Шустрый облегченно обмяк в кресле и заплакал. Но Борец не ушел. Совсем — не ушел. Он на цыпочках вернулся в комнату, встал, навис сзади над креслом, медленно опустил вниз руки и резким рывком, с громким хрустом свернул плачущему Шустрому шею.
Теперь он точно не мог приехать в далекую Швейцарию...
Глава 20
— Ну что, Степан Степанович, не пора ли нам запускать нашего суперагента в дело? Сколько ему можно науки преподавать? Эдак на нем живого места не останется. Как считаешь?
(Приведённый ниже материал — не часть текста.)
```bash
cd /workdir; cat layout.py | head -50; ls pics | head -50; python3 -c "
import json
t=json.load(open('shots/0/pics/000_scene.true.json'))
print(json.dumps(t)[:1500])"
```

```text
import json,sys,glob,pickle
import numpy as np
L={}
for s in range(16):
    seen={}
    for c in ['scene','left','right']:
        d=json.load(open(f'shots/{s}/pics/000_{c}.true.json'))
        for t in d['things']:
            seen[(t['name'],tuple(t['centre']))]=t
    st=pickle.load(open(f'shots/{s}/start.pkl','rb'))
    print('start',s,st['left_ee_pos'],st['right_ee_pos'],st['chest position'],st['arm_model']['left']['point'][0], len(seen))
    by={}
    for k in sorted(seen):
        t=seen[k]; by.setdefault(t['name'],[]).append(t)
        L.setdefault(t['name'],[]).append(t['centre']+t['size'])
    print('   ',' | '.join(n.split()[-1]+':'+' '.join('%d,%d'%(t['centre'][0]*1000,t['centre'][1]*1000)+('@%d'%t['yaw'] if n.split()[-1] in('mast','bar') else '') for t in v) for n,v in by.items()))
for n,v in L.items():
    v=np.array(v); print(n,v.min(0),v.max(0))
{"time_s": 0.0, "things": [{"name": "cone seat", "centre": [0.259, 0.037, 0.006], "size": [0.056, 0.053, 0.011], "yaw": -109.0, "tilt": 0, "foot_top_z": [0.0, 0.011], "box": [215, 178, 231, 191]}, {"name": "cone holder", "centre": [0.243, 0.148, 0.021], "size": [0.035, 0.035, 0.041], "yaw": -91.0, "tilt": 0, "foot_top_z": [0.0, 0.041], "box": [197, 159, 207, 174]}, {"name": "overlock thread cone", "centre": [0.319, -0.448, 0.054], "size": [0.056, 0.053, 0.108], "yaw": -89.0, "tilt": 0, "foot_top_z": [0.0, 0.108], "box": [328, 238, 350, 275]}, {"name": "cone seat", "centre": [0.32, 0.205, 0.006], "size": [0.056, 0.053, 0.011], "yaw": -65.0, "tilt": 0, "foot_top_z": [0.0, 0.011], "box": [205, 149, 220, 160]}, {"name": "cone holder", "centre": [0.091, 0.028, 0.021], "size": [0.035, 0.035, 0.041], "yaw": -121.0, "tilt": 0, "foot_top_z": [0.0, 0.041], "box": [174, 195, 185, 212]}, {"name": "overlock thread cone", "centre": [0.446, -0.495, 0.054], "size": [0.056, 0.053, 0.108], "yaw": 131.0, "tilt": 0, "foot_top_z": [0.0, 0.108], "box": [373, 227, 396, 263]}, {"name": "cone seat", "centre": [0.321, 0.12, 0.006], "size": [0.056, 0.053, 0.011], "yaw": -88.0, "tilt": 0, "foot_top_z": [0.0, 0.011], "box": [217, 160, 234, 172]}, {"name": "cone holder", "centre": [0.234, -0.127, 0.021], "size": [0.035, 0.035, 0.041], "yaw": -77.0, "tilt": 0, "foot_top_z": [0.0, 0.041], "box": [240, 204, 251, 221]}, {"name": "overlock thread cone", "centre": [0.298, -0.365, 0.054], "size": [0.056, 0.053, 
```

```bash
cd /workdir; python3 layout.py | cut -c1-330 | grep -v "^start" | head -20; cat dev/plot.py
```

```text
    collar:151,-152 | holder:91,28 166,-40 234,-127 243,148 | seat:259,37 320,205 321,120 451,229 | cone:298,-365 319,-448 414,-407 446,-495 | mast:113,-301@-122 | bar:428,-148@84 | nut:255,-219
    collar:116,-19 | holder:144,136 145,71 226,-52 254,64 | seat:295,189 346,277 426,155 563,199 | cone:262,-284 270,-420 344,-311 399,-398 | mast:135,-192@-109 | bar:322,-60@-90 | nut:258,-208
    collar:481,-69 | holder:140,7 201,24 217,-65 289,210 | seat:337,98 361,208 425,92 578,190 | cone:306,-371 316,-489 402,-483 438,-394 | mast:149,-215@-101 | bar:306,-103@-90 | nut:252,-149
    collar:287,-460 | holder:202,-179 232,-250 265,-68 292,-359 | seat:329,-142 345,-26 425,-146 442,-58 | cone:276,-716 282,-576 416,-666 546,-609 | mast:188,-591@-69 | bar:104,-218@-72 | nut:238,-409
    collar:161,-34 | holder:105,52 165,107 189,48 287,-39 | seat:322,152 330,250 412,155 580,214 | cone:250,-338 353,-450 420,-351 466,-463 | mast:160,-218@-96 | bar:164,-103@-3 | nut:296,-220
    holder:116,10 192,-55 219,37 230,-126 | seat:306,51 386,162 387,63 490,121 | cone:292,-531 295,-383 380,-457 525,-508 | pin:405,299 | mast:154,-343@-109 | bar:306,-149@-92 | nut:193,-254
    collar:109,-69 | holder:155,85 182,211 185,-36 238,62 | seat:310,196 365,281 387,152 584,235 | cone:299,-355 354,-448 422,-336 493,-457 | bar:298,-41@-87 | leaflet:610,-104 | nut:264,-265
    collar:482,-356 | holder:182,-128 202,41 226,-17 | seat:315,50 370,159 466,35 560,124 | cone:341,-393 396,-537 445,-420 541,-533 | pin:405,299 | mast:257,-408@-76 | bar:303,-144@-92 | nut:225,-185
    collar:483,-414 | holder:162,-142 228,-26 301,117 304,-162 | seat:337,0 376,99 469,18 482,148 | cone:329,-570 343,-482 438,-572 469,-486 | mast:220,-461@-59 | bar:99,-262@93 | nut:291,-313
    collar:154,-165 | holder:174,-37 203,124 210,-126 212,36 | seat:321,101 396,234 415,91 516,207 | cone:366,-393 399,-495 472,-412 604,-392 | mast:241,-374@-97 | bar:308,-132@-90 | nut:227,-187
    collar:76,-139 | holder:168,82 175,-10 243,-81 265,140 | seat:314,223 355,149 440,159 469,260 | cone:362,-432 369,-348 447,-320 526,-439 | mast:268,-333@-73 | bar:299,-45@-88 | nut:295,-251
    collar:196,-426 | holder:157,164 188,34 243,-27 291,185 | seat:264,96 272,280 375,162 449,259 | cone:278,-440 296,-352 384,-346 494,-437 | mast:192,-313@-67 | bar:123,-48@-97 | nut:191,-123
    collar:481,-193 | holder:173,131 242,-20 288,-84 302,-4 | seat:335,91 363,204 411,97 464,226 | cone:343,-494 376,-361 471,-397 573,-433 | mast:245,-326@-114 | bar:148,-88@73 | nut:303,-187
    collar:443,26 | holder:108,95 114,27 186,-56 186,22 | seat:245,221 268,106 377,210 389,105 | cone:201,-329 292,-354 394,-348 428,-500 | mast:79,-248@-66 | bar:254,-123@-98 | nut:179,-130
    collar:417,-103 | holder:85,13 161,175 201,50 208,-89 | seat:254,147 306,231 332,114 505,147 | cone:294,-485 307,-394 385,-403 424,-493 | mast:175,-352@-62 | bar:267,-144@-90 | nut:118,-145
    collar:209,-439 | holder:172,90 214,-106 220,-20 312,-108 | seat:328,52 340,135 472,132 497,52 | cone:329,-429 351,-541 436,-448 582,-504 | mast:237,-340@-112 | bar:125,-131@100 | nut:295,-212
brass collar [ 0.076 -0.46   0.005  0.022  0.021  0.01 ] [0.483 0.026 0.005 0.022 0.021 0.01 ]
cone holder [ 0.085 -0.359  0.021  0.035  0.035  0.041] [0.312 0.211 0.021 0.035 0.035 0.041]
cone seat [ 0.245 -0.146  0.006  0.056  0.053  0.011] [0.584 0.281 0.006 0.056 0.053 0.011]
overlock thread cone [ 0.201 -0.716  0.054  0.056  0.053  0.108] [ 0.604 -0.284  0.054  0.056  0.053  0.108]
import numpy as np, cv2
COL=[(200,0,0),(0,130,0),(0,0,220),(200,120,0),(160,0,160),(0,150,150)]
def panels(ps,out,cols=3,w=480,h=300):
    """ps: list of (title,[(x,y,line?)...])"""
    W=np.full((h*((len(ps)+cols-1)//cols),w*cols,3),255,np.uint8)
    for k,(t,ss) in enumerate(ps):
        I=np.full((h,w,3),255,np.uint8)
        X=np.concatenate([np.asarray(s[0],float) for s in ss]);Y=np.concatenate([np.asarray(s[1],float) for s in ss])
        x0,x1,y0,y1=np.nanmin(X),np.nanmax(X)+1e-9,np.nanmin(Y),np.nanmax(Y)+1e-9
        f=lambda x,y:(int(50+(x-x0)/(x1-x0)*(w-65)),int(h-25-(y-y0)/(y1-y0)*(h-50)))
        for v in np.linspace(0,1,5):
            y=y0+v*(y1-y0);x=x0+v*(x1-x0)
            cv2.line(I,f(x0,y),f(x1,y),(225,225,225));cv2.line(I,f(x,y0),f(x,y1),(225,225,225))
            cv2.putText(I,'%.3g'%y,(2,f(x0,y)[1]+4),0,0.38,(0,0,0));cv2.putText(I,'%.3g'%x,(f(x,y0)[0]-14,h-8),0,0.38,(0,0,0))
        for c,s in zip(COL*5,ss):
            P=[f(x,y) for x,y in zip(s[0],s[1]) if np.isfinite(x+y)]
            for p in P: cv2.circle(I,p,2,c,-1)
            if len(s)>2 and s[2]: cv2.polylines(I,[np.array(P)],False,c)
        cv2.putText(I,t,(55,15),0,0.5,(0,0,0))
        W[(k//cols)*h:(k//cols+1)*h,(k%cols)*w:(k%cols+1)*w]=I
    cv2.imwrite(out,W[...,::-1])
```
— По-настоящему запускать, конечно, рано. Материал сырой. Но, с другой стороны, тут дело не времени, его сколько ни вари...
— Крутым не станет?
— Не станет. Как был размазней, так и останется размазней. Такие, как Иванов, к нашим наукам изначально не способны. Как лишенные слуха к музыке.
— Не вышло у нас с Ивановым как хотели.
— Не вышло. Хотя, конечно, кое-чему он научился. Оружие держать, удары показывать. Если бы еще недельку-другую...
— Нет у нас недельки. Тем более другой. Больше ждать мы уже не можем. Все сроки вышли, — перешел с дружеского трепа на деловой тон генерал Трофимов. — Сегодня я получил ответ от начальства по поводу использования Иванова в операции по разработке Пиркса. Ответ положительный.
— Значит, все-таки дали «добро»?
— Не дали, а кое-как дали. С боем дали. Практически под мою ответственность. Так что нам теперь в лужу садиться нельзя. А надо все очень хорошо продумать.
— Тогда давайте думать...
Думать пришлось с самого начала. Которое для генерала и майора было начало, а для всех прочих и в первую очередь для Иванова — продолжение. Для генерала и майора точкой отсчета их не зрительского, но профессионального интереса был факт контакта Королькова Ильи Григорьевича по кличке Папа с гражданином США Джоном Пирксом. Он же агент Центрального разведывательного управления США, работающий под крышей второго помощника атташе по культуре посольства США. И вполне вероятной встречи Королькова Ильи Григорьевича с работником швейцарского консульства Густавом Эриксоном, который в момент контакта с Джоном Пирксом в ресторане «Русский двор» находился там же.